Be a Counter Friction to Stop the Government Machine


RutherfordInstitute | July 14, 2010

John Whitehead dedicates this week's vodcast to Henry David Thoreau, whose Civil Disobedience essay is a must read for anyone who wants to exercise their right of responsible citizenship by speaking truth to power.

Henry
David Thoreau and “Civil Disobedience,” Part 1



by


Wendy McElroy
, Posted July 25, 2005

Part 1 | Part 2 | Part 3

Henry David Thoreau (1817–1862) was an introspective man who wandered the woods surrounding the small village of Concord, Massachusetts,
recording the daily growth of plants and the migration of birds in his
ever-present journal. How, then, did he profoundly influence such
political giants as Mohandas Gandhi, Leo Tolstoy, and Martin Luther King
Jr.?

The answer lies in a brief essay that has been variously titled but which is often referred to simply as “Civil Disobedience” (1849).
Americans know Thoreau primarily as the author of the book Walden, or
Life in the Woods
(1854) but it is “Civil Disobedience” that
established his reputation in the wider political world. It is one of
the most influential political tracts ever written by an American.
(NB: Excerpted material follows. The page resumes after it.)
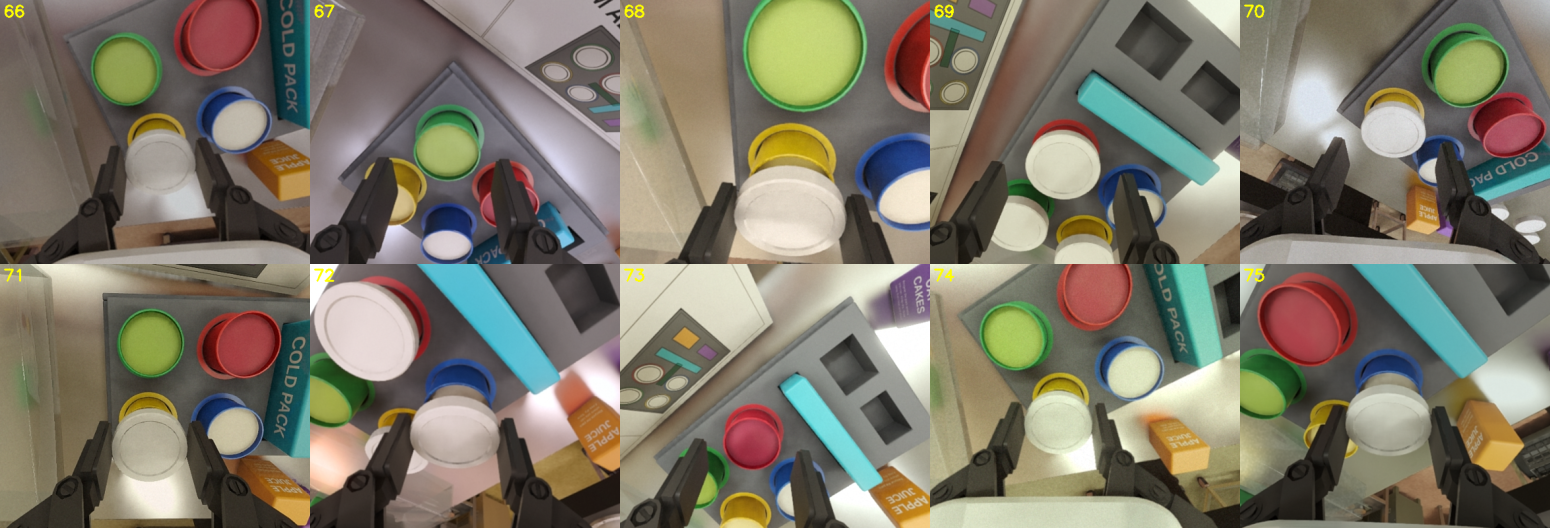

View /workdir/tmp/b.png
“Civil Disobedience” is an analysis of the individual’s relationship to the state that focuses on why men obey governmental law even when they
believe it to be unjust. But “Civil Disobedience” is not an essay of
abstract theory. It is Thoreau’s extremely personal response to being
imprisoned for breaking the law. Because he detested slavery and because
tax revenues contributed to the support of it, Thoreau decided to
become a tax rebel. There were no income taxes and Thoreau did not own
enough land to worry about property taxes; but there was the hated poll
tax — a capital tax levied equally on all adults within a community.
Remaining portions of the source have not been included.